Я, даже не умывшись, живенько натянул брюки и свитер и помчался. Поехал на такси по обоим адресам, хотя денег было совсем мало, но сказано же – побыстрее. Схватил у Елены Ивановны ведомость, бросился вниз и минут через десять уже звонил в дверь профессора Гольдентрихта, благо жил он тоже где-то рядом. То ли на Вернадского, то ли на Ломоносовском.

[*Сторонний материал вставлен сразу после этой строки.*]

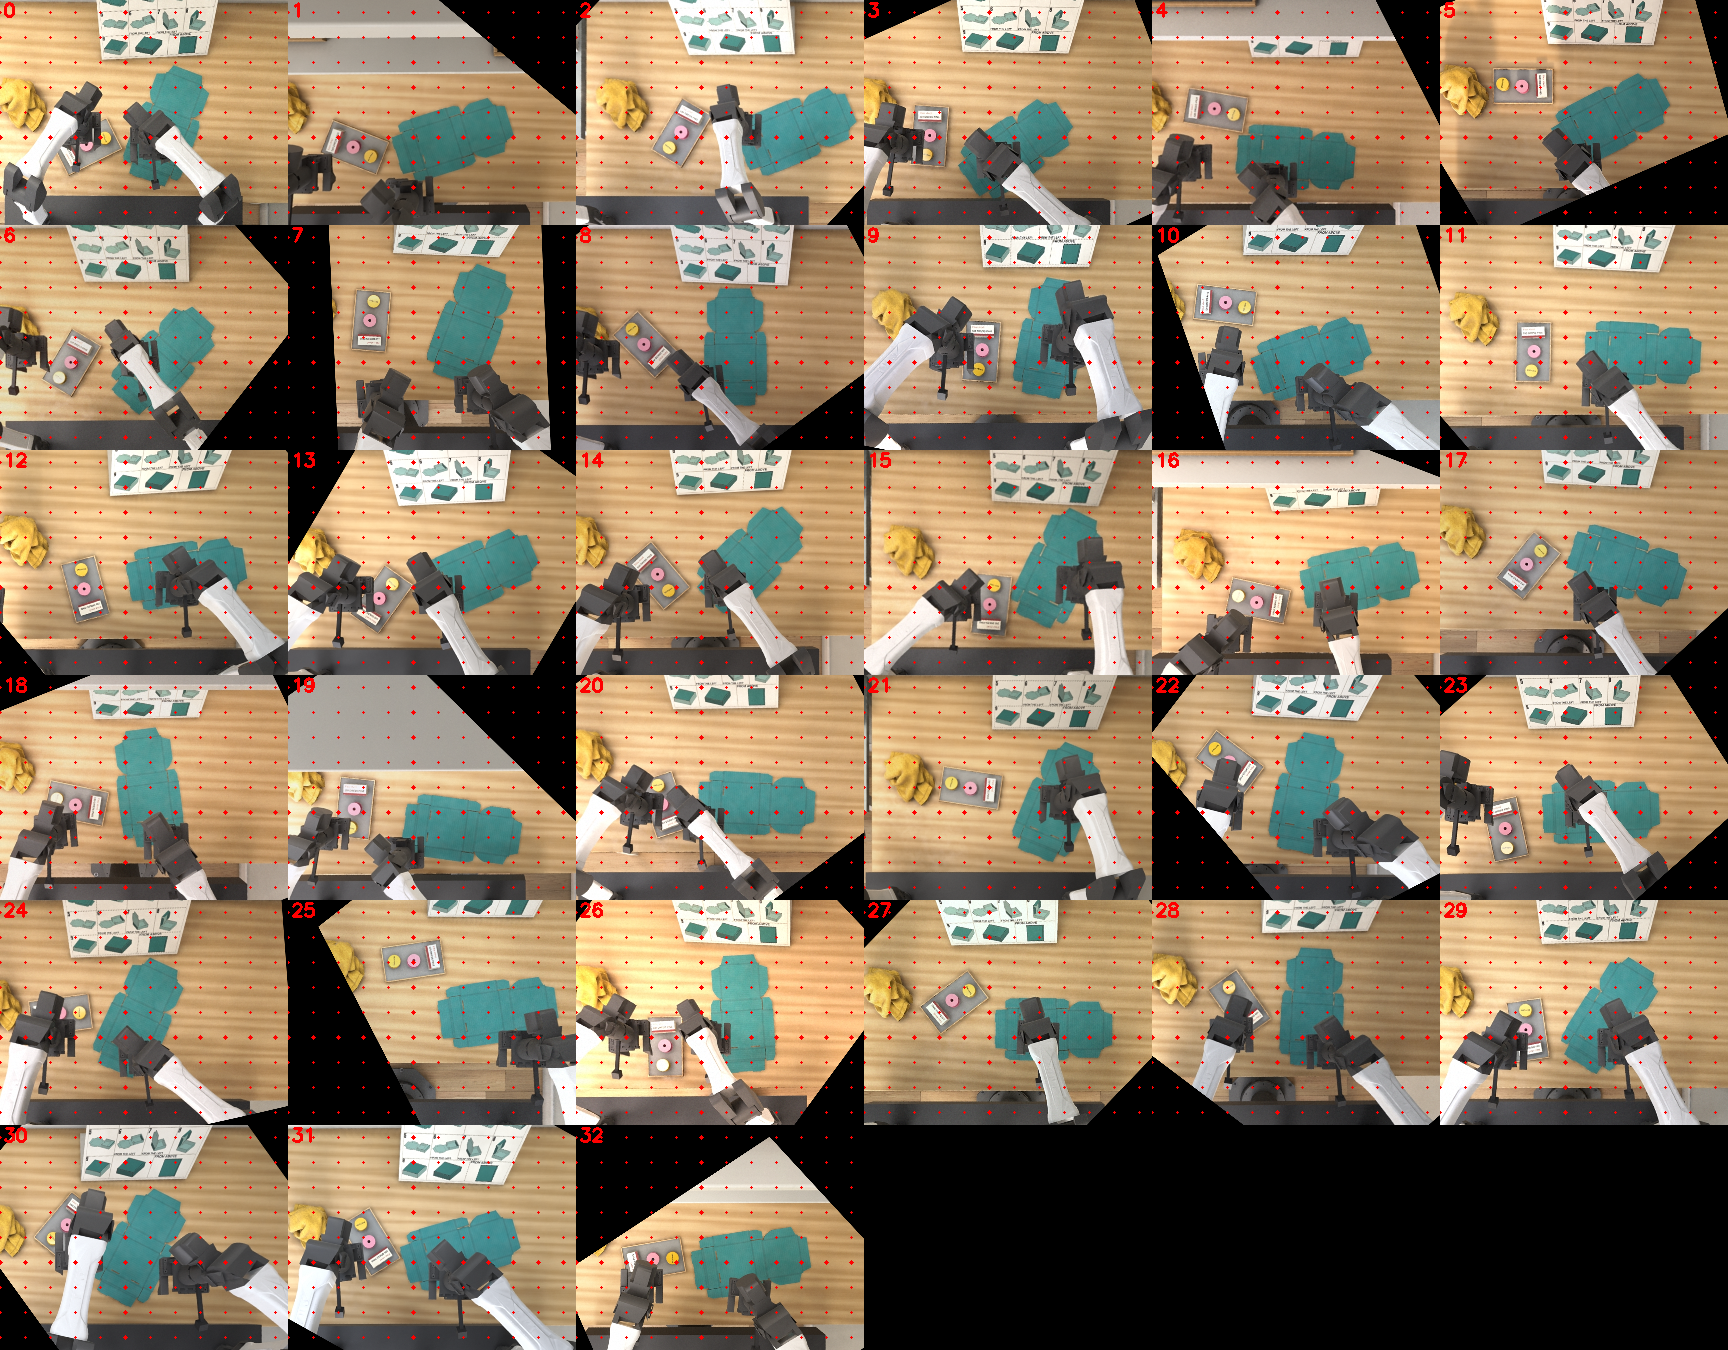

Гольдентрихт отворил дверь. Он был босиком, в трусах и в майке. Судя по его встрепанным волосам, бледному лицу и кругам под глазами, а также по запаху перегара, он мучился жесточайшим похмельем. Он провел меня на кухню, долго пил воду, но потом, очевидно, решил, что просто поставить мне в ведомость “хорошо” и расписаться будет как-то неприлично. И поэтому полчаса, не меньше, разговаривал со мной – да, представьте себе – о марксистко-ленинской эстетике. Он всё время пил воду, отдувался и громко икал. “Маркс сказал, что художественным символом феодального общества является ветряная мельница. Вы меня поняли?” – “Да, да! – сказал я, – Конечно, понял. Кругом мельницы, – вторил ему я. – Голландские пейзажи, и английские тоже”. – “И Дон Кихот! – продолжал он. – Дон Кихот ведь тоже боролся с мельницами. Тут ведь есть какой-то особый смысл”. – “Да, да, – кивал я. – Конечно. А не кажется ли вам, Семен Семенович, что борьба Дон Кихота с ветряными мельницами – это атака на эстетику феодализма?” – “Занятно! – воскликнул Семен Семенович. – Весьма концептуально! Но, разумеется, атака не со стороны буржуазных художественных форм. Буржуазии тогда еще не было, тем более в Испании. Это внутренний кризис феодальной эстетики! – обрадовался он, встал, налил себе пятый, наверное, стакан воды из-под крана. Выпил. Икнул. – Об этом стоит поразмыслить. А вот эстетическим символом капитализма, сказал Маркс, является, разумеется…” – “Фабричная труба!” – сказал я. “Ну, отчасти, – согласился Семен Семенович. – Маркс писал, что паровая машина. Но в общем-то, большой разницы нет. Но вот что станет эстетическим символом нашей эпохи? Неужели атомный гриб?” – “Не дай бог!” – я всплеснул руками. “Ну тогда электронно-счетная машина!” – сказал он. “Вот именно! – обрадовался я. – Совсем другое дело!” – “Давайте ведомость, – вздохнул Семен Семенович. – Я бы, конечно, с удовольствием поставил вам пятерку. Но, вы знаете, как-то неприлично”. – “Ерунда! – воскликнул я. – Подумаешь!” – “Нет, нет, нет, – грустно сказал он. – Мы с Еленой Ивановной уже договорились”.
Такси я, разумеется, отпустил. А то бы вообще не знаю, как рассчитывался. А когда приехал домой, то есть к Гасе, в ее квартиру, то увидел, что она ждет меня в постели, и это было прекрасно.